Месяц уж – как живём в городе. Зима тут ленивая: ни снегу настояшшего, ни морозу. В городской нашей квартире тесно и неуютно, будто в спичечном коробке. Маленькая прихожая, узенький коридорчик на кухню. Повети нет, печки – тоже. Бидоны с молоком тут уж не покаташь, как в деревенском-то доме – по нижнему мосту на передворьи. Комнаты скупые и серые, одна зала – чуть поболе, да и то – вся заставлена мебелью. В спальной – две узкие кровати, поставленные рядом, да чёрный полированный платяной шкап с антресолями.
Вентиляции нет почти никакой, воздух стоячий и пересушенной. Чтобы ночью хоть как-то дышать, надо открывать настеж форточку. За окном – темень и метель. Двенадцатый этаж: ничего не видно, кроме чёрного неба, ни огней ни домов. Хочется на волю.

Засыпать здесь всегда тяжко. За полночь, в открытую форточку пахнёт, вдруг, то ли силосом, то ли прелым сеном из-под остожий. На подоконный отлив, с той стороны, с шумом садится ворона. Это та, большая и серая, от старой берёзы, что растёт на задворках нашего деревенского дома, за огородами. Вороне холодно и неуютно на скользком отливе, она царапает металл когтями, жмётся к стеклу и терпеливо ждёт, когда я наконец стану собираться обратно в деревню. Там, на берёзе, у неё давно свито гнездо, и в марте пора, бат, его начинать поправлять, чтоб к сезону всё было готово. За лето ей надоть успеть высидеть два выводка неуклюжих уродливых серых птенцов, выкормить и воспитать их нормальными людьми. Ворона беспокоится, чтобы мы не остались здесь насовсем и зорко приглядыват за мной скрозь стекло.

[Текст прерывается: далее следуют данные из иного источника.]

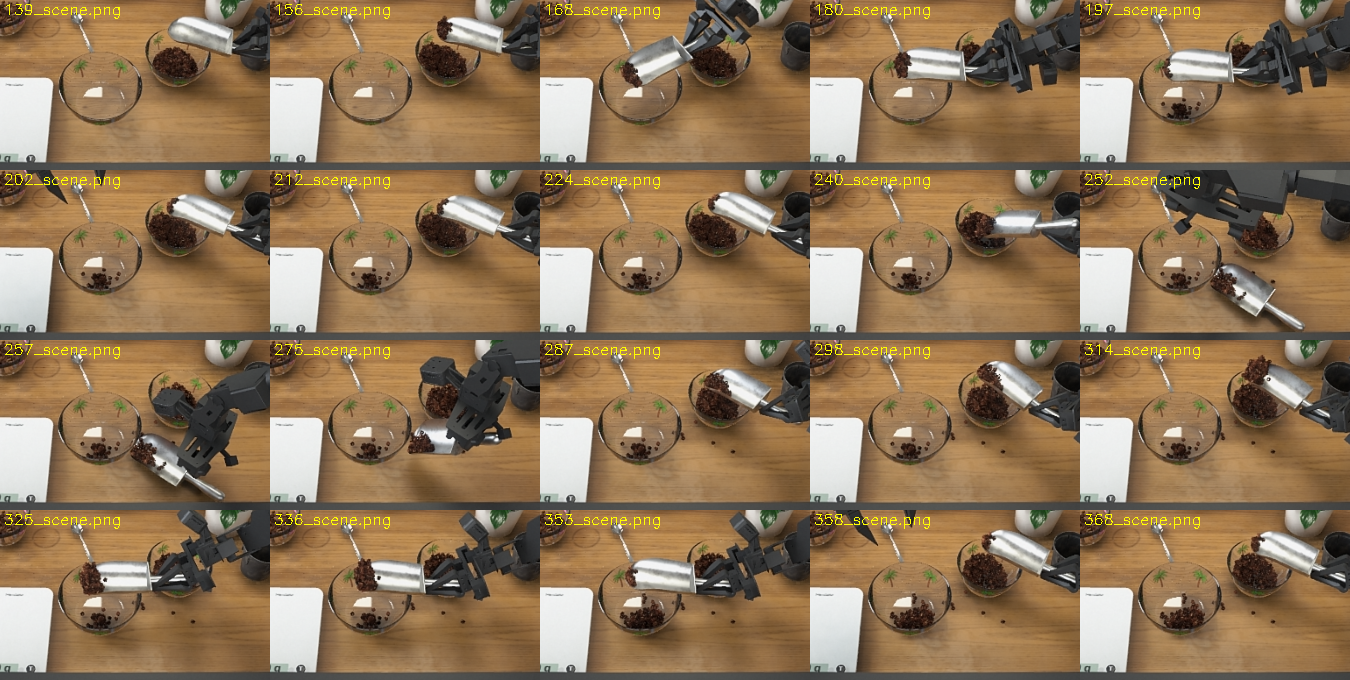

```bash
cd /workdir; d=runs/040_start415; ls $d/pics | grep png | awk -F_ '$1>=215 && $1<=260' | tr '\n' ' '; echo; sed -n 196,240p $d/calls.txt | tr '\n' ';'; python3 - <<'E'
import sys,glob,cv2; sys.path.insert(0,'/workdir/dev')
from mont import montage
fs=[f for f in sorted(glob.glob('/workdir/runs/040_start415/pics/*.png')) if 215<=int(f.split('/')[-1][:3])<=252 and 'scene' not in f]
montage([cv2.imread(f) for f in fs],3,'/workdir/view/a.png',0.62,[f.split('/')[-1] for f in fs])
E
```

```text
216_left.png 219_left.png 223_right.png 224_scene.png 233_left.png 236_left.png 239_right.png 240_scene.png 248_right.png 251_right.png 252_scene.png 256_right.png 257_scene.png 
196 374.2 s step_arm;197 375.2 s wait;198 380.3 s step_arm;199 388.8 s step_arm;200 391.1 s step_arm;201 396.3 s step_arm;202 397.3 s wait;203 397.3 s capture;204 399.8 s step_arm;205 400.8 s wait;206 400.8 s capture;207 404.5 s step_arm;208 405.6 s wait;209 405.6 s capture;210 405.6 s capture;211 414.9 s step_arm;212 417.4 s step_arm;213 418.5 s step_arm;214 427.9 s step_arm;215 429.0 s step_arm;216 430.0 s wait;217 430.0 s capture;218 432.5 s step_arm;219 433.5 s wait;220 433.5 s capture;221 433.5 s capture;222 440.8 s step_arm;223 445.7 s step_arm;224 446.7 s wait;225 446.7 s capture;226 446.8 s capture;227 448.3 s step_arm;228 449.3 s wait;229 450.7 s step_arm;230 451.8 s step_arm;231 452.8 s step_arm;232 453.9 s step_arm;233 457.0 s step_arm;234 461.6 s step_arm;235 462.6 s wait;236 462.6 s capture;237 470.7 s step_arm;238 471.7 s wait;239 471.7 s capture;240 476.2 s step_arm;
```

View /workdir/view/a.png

Под подоконником, возле батареи, сонно топчутся овцы. Серка и Борька с ягнятами. Они испуганно таращатся на меня, когда я резко поднимаю голову от подушки, и в их тёмных влажных глазах синими звёздочками отражаются цифры электронных часов. «Чего вы шугаетесь? – ворчу я на овец – Вас давно уже съели, нечего тут изображать из себя!» Овцы успокаиваются, услышав мой голос, и замирают прижавшись друг к другу. За спиной шумно вздыхает Толик – грустный каурый конь. Толик кое-как запихался между кроватью и шкапом и стоит, понуро свесив голову. Он трясёт чёлкой и осторожно переступает ногами. Там, из дверцы шкапа, торчит маленький железный ключик, видимо он колет и натирает Толику бок. «Ты ишше!Куды припёрся! Отойди-ко! Дай выйму ключ-от из двери, чёрт безрукой!» - выговариваю я Толику, и он неуклюже пятится назад, фыркая ноздрёй. Я толкаю его морду. Она, как и положено, тёплая и бархатистая на ощупь. Внизу, под кроватью, тихонько булькает и плещет вода. Должно быть, это ходит лещ или крупная стерлядь. Точно – стерлядь! Вчера под кровать закатилась старая пробка, а стерлядь любит играть всяким мусором, болтающимся на поверхности.
 
Мне нужно осторожно подняться с кровати, чтобы не попасть ногами в сырость, и пройти в потёмках на кухню – попить воды. По-за дверьми спальной комнаты нашариваю выключатель и зажигаю свет. Эвона! Вот они – бидоны-те, стоят, родимые, на нижнем мосту. Я ступаю босиком на холодные плахи наката и бреду по передворью в сени. На длинных концах строганных нагелей, вбитых в бревенчатые стены, разложены деревянные грабли, косы-литовки и рогатины-ворочалки для сена. Под мостом, на зиму, спрятаны вёсла, пайола, якоря, цепи и кошки от лодок. На верхнем мосту, в углу, всё так же стоит дедов столярный верстак с колодками ручных фуганков, и лучковыми пилами, развешанными вдоль стен на гвоздях. В противоположном – чулан с роканами, броднями и рыбацкими снастями. В сенях свет мне уже не нужен, сквозь узкую фрамугу над дверью мутно светит луна, её бледный свет очерчивает силуэты полок и старого резного буфета у двери. Я берусь за кованую скобу и тяну тяжёлую тёсаную воротину на себя.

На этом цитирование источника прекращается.